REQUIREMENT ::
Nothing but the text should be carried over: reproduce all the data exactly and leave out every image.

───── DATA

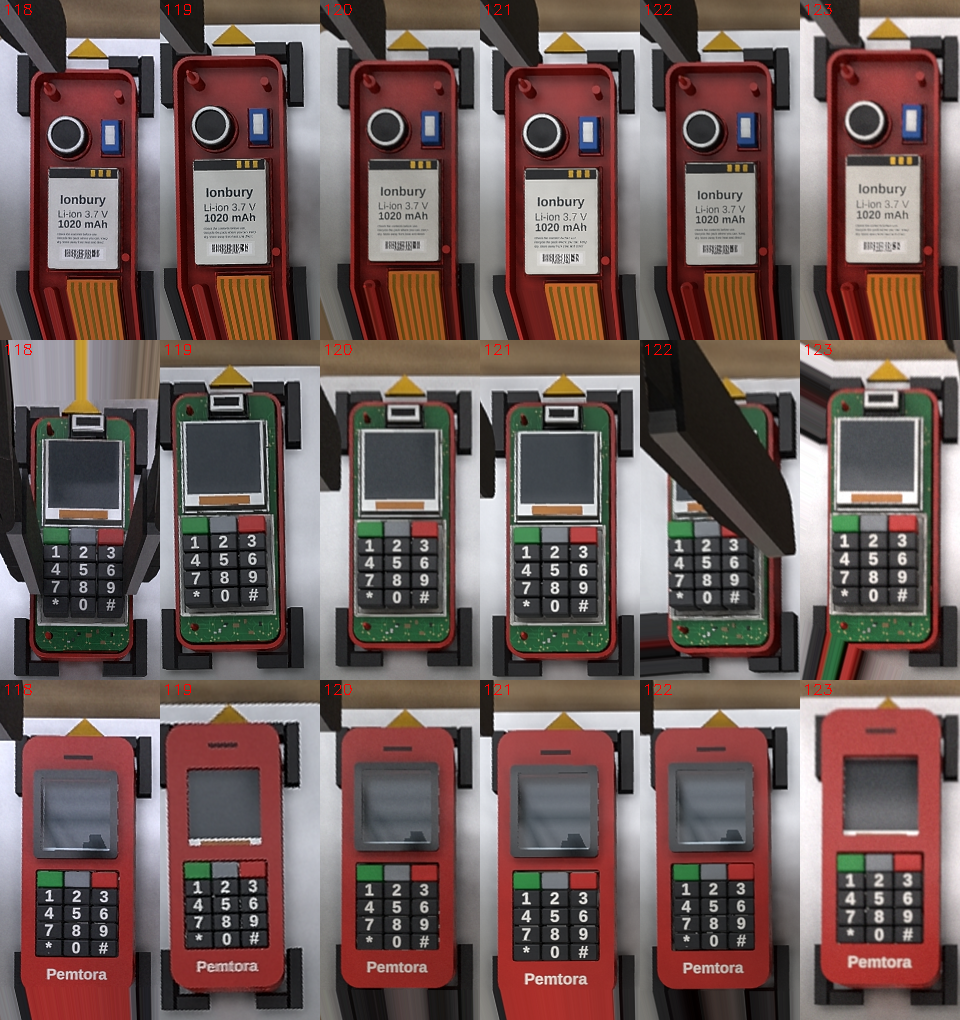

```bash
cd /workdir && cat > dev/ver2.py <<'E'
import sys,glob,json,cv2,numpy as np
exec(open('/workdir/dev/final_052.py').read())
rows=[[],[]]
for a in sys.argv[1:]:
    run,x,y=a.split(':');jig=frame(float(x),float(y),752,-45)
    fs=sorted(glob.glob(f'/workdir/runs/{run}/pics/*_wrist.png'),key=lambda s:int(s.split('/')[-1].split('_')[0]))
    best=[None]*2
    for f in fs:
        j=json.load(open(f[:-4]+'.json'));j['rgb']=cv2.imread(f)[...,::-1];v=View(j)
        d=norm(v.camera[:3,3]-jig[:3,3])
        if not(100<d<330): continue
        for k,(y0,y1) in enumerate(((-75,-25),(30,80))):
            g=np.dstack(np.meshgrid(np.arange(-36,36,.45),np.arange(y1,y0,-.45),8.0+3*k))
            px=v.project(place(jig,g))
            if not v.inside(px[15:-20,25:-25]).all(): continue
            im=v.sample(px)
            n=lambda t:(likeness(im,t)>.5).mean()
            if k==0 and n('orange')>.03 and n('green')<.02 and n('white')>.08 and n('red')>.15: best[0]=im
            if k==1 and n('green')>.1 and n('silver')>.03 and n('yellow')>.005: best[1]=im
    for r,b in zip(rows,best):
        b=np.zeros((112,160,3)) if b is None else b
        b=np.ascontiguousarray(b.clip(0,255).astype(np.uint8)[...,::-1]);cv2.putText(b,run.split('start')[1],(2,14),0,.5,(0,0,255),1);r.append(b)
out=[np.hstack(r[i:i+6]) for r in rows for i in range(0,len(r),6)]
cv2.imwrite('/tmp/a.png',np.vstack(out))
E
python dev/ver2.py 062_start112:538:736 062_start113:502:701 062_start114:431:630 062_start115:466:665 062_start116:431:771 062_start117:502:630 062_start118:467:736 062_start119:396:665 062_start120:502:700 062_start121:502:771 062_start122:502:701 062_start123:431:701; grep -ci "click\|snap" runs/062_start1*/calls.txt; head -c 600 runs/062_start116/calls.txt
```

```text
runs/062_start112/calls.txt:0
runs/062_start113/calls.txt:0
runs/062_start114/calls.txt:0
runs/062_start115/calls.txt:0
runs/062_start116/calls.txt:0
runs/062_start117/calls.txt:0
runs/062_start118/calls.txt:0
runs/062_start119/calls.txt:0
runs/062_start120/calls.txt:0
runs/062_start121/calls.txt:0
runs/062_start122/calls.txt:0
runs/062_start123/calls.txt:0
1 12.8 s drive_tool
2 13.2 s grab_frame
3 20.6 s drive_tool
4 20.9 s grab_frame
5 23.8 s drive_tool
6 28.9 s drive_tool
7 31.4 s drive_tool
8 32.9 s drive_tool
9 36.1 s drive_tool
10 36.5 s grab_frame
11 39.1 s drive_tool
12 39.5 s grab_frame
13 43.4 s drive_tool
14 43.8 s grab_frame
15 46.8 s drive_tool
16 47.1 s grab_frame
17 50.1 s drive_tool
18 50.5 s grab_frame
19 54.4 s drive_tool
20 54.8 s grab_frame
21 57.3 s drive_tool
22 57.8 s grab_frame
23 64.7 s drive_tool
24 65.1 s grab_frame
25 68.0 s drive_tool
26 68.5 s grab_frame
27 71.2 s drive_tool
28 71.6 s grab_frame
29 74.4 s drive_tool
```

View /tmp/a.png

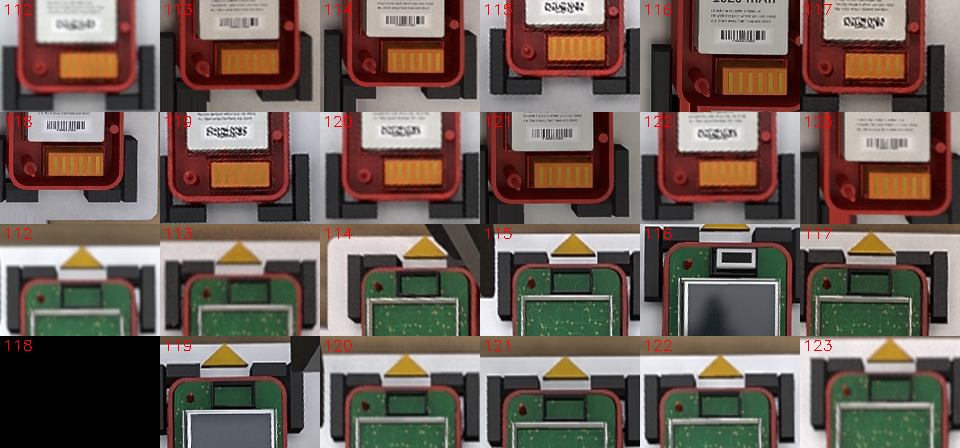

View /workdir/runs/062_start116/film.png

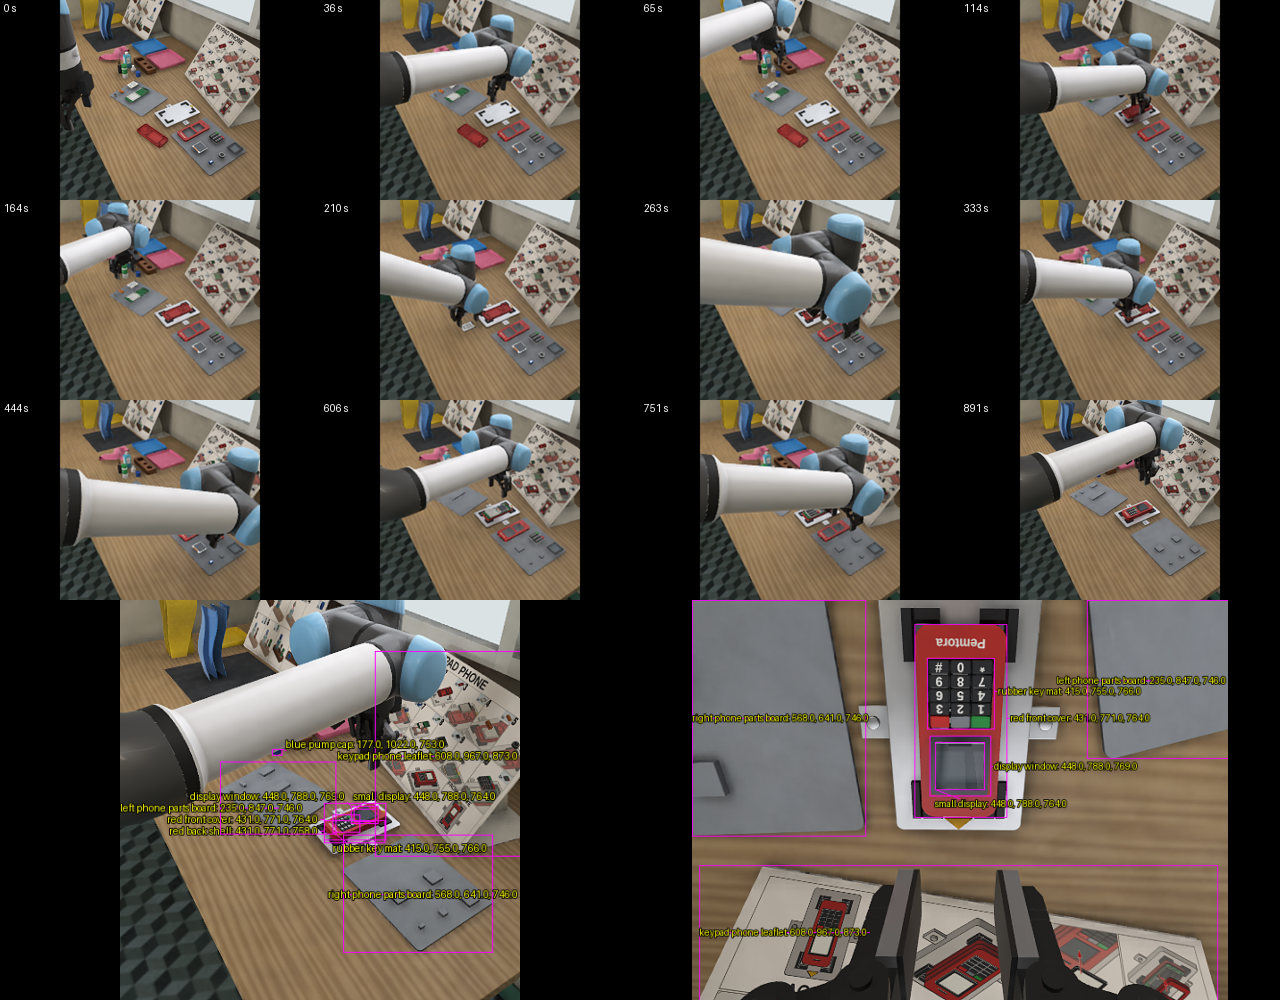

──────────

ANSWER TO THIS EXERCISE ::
```bash
cd /workdir && cat > dev/ver2.py <<'E'
import sys,glob,json,cv2,numpy as np
exec(open('/workdir/dev/final_052.py').read())
rows=[[],[]]
for a in sys.argv[1:]:
    run,x,y=a.split(':');jig=frame(float(x),float(y),752,-45)
    fs=sorted(glob.glob(f'/workdir/runs/{run}/pics/*_wrist.png'),key=lambda s:int(s.split('/')[-1].split('_')[0]))
    best=[None]*2
    for f in fs:
        j=json.load(open(f[:-4]+'.json'));j['rgb']=cv2.imread(f)[...,::-1];v=View(j)
        d=norm(v.camera[:3,3]-jig[:3,3])
        if not(100<d<330): continue
        for k,(y0,y1) in enumerate(((-75,-25),(30,80))):
            g=np.dstack(np.meshgrid(np.arange(-36,36,.45),np.arange(y1,y0,-.45),8.0+3*k))
            px=v.project(place(jig,g))
            if not v.inside(px[15:-20,25:-25]).all(): continue
            im=v.sample(px)
            n=lambda t:(likeness(im,t)>.5).mean()
            if k==0 and n('orange')>.03 and n('green')<.02 and n('white')>.08 and n('red')>.15: best[0]=im
            if k==1 and n('green')>.1 and n('silver')>.03 and n('yellow')>.005: best[1]=im
    for r,b in zip(rows,best):
        b=np.zeros((112,160,3)) if b is None else b
        b=np.ascontiguousarray(b.clip(0,255).astype(np.uint8)[...,::-1]);cv2.putText(b,run.split('start')[1],(2,14),0,.5,(0,0,255),1);r.append(b)
out=[np.hstack(r[i:i+6]) for r in rows for i in range(0,len(r),6)]
cv2.imwrite('/tmp/a.png',np.vstack(out))
E
python dev/ver2.py 062_start112:538:736 062_start113:502:701 062_start114:431:630 062_start115:466:665 062_start116:431:771 062_start117:502:630 062_start118:467:736 062_start119:396:665 062_start120:502:700 062_start121:502:771 062_start122:502:701 062_start123:431:701; grep -ci "click\|snap" runs/062_start1*/calls.txt; head -c 600 runs/062_start116/calls.txt
```

```text
runs/062_start112/calls.txt:0
runs/062_start113/calls.txt:0
runs/062_start114/calls.txt:0
runs/062_start115/calls.txt:0
runs/062_start116/calls.txt:0
runs/062_start117/calls.txt:0
runs/062_start118/calls.txt:0
runs/062_start119/calls.txt:0
runs/062_start120/calls.txt:0
runs/062_start121/calls.txt:0
runs/062_start122/calls.txt:0
runs/062_start123/calls.txt:0
1 12.8 s drive_tool
2 13.2 s grab_frame
3 20.6 s drive_tool
4 20.9 s grab_frame
5 23.8 s drive_tool
6 28.9 s drive_tool
7 31.4 s drive_tool
8 32.9 s drive_tool
9 36.1 s drive_tool
10 36.5 s grab_frame
11 39.1 s drive_tool
12 39.5 s grab_frame
13 43.4 s drive_tool
14 43.8 s grab_frame
15 46.8 s drive_tool
16 47.1 s grab_frame
17 50.1 s drive_tool
18 50.5 s grab_frame
19 54.4 s drive_tool
20 54.8 s grab_frame
21 57.3 s drive_tool
22 57.8 s grab_frame
23 64.7 s drive_tool
24 65.1 s grab_frame
25 68.0 s drive_tool
26 68.5 s grab_frame
27 71.2 s drive_tool
28 71.6 s grab_frame
29 74.4 s drive_tool
```

View /tmp/a.png


View /workdir/runs/062_start116/film.png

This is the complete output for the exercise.